Я снова снял трубку и набрал номер железнодорожной справочной.
29. Формы
Смирившись до поры со всем, какой бы реальности оно ни принадлежало, и принимая все за чистую монету – а что еще оставалось? – в 13:01 следующего дня я сел в поезд до Флитвика. Я ехал повидаться с Аланом Беннетом, изготовителем бутылок Клейна.
Поезда линии «Темзлинк» отбывают не от обычных платформ вокзала Кингс-Кросс, а из параллельного мира, куда можно попасть только со станции метро «Кингс-Кросс» по бесконечному коридору и эскалатору сомнительной подлинности. Но я все-таки отважился на эту экспедицию и преуспел; купил билет и получил указание пройти на платформу Б. Трудно было поверить, что передо мной настоящая станция железной дороги: казалось, какой-то владелец двух-трех поездов попросту захватил этот участок, а расписание утрамбовал так, чтобы время прибытия и отбытия совпадало с цифрами на официальных табло.

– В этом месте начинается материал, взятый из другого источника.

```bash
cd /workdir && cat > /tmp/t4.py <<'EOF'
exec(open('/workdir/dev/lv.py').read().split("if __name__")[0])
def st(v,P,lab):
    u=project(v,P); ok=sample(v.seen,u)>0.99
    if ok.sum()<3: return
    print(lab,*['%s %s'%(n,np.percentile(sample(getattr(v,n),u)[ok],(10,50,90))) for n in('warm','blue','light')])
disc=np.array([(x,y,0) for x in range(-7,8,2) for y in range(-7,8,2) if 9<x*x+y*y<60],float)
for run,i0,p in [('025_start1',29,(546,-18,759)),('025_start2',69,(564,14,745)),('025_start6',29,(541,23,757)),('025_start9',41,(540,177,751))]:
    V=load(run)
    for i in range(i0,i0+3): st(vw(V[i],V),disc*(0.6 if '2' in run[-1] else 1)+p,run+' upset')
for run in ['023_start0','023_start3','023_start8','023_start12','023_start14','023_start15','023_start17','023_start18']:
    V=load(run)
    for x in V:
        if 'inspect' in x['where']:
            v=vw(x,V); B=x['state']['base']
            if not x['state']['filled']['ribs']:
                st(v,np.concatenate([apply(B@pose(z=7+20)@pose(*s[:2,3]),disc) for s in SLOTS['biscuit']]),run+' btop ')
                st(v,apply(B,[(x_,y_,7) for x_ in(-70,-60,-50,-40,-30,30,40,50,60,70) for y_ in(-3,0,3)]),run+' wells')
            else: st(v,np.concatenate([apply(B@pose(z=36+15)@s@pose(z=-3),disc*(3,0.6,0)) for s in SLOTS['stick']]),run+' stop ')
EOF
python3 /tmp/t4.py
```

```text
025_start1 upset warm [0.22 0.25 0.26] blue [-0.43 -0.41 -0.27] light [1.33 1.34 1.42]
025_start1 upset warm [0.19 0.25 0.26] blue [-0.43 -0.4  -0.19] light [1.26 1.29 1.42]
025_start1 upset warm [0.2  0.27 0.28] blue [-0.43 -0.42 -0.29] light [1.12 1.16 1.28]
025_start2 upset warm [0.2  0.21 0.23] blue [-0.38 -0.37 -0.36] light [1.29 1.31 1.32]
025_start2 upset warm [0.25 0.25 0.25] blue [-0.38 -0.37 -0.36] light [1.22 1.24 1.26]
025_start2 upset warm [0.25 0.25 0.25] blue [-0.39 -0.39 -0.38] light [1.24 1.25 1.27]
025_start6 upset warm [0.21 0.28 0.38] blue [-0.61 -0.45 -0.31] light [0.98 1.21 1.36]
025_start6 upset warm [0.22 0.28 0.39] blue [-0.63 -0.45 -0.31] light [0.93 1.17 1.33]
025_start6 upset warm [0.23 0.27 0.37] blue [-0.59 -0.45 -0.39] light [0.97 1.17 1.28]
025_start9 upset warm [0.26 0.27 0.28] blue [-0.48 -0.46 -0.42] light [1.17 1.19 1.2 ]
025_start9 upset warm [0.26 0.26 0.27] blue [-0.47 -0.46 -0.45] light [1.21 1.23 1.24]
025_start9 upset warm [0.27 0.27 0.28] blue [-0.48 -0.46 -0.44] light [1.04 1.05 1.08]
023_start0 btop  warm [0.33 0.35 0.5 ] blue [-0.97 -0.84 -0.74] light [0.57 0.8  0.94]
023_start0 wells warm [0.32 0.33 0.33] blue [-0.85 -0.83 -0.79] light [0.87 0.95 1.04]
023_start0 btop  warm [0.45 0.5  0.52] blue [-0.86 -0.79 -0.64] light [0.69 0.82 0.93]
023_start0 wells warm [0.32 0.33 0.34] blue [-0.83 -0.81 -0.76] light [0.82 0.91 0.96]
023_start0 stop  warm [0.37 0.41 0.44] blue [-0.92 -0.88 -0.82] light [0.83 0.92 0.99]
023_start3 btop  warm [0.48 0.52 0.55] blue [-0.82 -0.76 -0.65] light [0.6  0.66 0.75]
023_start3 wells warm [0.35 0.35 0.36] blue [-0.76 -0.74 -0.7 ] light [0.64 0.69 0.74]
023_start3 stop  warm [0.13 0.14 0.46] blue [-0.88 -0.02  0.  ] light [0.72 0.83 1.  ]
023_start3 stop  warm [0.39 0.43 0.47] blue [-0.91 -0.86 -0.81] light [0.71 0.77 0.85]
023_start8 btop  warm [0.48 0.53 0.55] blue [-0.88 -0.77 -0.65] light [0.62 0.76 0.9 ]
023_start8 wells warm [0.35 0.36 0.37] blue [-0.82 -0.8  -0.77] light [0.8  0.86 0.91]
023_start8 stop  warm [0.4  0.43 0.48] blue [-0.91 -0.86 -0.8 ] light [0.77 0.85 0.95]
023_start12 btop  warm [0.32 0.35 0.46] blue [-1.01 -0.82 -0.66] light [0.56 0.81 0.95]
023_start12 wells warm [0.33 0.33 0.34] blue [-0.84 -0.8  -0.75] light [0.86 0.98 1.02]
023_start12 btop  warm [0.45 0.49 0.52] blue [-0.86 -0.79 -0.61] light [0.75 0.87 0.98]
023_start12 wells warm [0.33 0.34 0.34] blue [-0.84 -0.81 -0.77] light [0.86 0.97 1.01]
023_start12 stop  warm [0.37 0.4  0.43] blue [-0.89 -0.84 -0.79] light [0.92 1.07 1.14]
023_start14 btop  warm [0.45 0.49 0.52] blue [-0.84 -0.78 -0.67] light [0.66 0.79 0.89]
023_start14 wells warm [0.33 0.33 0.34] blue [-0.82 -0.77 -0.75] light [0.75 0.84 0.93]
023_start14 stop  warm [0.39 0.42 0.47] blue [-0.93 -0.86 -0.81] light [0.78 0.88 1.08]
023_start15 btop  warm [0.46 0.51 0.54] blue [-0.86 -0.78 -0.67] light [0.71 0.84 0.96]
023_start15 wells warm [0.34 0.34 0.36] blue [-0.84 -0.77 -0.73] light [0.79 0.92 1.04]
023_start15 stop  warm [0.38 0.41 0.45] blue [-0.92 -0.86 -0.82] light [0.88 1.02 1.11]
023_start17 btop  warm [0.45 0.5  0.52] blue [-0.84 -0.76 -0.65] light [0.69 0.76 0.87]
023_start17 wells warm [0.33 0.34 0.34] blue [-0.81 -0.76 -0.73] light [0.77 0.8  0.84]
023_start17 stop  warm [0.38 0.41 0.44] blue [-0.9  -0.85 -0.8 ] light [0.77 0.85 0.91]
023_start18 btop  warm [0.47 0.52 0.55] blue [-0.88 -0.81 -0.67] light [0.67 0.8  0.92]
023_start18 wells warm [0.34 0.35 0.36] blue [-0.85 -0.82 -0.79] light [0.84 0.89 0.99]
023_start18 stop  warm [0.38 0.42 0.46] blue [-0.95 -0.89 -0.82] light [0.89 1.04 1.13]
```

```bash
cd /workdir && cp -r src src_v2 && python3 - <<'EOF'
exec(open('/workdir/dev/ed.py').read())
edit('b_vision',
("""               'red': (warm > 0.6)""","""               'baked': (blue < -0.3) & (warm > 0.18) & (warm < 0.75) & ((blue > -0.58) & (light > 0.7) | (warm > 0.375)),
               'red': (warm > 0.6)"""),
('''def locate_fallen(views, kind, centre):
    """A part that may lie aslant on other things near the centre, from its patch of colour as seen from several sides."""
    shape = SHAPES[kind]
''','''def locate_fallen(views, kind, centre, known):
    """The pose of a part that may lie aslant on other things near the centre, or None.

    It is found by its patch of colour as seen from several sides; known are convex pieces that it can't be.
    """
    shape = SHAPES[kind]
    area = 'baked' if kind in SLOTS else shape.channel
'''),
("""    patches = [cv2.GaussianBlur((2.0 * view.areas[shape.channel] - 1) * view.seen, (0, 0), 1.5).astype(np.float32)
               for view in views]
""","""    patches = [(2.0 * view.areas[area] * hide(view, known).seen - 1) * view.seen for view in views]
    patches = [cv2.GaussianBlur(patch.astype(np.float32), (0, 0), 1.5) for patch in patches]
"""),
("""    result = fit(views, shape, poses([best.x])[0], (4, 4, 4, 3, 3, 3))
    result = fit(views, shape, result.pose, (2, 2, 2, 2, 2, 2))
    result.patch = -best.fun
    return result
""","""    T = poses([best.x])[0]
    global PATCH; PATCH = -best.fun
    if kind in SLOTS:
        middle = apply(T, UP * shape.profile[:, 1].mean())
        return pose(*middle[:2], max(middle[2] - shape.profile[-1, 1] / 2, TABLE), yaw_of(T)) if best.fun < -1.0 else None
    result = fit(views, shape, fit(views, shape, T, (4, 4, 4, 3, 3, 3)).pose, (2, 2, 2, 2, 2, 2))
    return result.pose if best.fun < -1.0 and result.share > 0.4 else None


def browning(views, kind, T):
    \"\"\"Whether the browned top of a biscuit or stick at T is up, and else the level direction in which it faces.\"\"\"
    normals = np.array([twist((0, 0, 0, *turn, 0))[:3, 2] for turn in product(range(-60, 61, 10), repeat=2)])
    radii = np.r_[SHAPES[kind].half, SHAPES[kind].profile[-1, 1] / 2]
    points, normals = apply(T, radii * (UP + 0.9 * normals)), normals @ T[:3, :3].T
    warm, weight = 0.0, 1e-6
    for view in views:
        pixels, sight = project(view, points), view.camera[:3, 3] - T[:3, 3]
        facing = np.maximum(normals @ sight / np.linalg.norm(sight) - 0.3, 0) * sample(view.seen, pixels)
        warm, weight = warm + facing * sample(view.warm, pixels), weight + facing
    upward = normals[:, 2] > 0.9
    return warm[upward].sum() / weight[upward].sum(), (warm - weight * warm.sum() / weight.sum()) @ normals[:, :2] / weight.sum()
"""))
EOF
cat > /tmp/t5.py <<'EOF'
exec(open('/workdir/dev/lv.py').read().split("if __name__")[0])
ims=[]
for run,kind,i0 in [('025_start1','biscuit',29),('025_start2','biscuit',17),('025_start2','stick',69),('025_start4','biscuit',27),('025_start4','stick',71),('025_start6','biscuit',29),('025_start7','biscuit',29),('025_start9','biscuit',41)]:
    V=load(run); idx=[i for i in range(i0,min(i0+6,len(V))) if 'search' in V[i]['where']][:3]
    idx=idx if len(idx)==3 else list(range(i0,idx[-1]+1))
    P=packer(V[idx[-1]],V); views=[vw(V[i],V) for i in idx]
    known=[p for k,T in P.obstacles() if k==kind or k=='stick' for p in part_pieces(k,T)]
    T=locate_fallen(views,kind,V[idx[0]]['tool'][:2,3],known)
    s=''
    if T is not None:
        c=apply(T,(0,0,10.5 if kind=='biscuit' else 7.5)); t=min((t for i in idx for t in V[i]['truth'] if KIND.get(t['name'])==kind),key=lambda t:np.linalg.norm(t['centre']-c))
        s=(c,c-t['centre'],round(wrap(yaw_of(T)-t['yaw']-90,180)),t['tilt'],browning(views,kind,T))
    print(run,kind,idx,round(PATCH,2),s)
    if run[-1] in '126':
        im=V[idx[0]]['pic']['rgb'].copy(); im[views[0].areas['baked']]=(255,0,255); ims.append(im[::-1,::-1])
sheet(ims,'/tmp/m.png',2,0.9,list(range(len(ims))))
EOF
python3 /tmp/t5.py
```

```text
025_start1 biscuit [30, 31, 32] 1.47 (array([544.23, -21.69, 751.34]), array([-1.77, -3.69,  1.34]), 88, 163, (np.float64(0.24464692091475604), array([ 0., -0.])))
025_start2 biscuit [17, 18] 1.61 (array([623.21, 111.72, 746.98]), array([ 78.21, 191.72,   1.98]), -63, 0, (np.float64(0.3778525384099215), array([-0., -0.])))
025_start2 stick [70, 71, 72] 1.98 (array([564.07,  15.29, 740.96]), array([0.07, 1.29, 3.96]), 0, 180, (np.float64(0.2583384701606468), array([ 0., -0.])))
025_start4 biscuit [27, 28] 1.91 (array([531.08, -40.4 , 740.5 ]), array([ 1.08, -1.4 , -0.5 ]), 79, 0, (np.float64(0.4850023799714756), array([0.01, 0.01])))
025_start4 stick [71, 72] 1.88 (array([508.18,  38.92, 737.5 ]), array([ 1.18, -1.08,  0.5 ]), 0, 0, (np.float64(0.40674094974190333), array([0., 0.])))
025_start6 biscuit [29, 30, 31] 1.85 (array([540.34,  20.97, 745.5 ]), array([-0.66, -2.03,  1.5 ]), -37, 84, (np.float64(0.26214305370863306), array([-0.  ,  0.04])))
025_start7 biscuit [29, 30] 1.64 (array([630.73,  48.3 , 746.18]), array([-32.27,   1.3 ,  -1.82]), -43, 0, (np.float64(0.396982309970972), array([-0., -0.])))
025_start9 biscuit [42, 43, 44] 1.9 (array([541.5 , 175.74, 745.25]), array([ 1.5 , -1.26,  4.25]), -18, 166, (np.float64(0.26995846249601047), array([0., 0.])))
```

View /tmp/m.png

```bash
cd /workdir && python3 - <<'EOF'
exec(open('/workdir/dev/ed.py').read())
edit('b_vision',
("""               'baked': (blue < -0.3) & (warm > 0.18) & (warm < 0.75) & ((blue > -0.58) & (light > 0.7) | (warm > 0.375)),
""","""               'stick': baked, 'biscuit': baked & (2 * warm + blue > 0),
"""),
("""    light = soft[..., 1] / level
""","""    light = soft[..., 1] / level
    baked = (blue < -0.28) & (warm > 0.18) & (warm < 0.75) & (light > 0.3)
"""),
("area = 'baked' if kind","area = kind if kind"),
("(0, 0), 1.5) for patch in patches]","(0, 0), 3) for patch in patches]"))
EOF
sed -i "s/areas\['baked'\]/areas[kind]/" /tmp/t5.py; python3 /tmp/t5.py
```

Точно по расписанию прибыл и мой поезд, набитый скорее пустотами, чем пассажирами. Впустил меня и понес из Лондона прочь так поспешно, будто даже не разбирал дороги, и я даже испугался, что он и мимо Флитвика проскочит как ошпаренный. Но вот одна за другой потянулись промежуточные станции, словно подозреваемые, выстроившиеся в очередь на опознание, – Сент-Олбанс, Харпенден, Льютон, Лигрейв, Харлингтон, – и у каждой поезд сбавлял ход и немного медлил, прежде чем ринуться дальше. Когда показалась вывеска «ФЛИТВИК», я сошел, поднялся по ступеням, пересек мостик, спустился по ступеням и, миновав макет вокзала в натуральную величину, добрался до условленного места, где Алан Беннет уже дожидался меня в красном автомобильчике.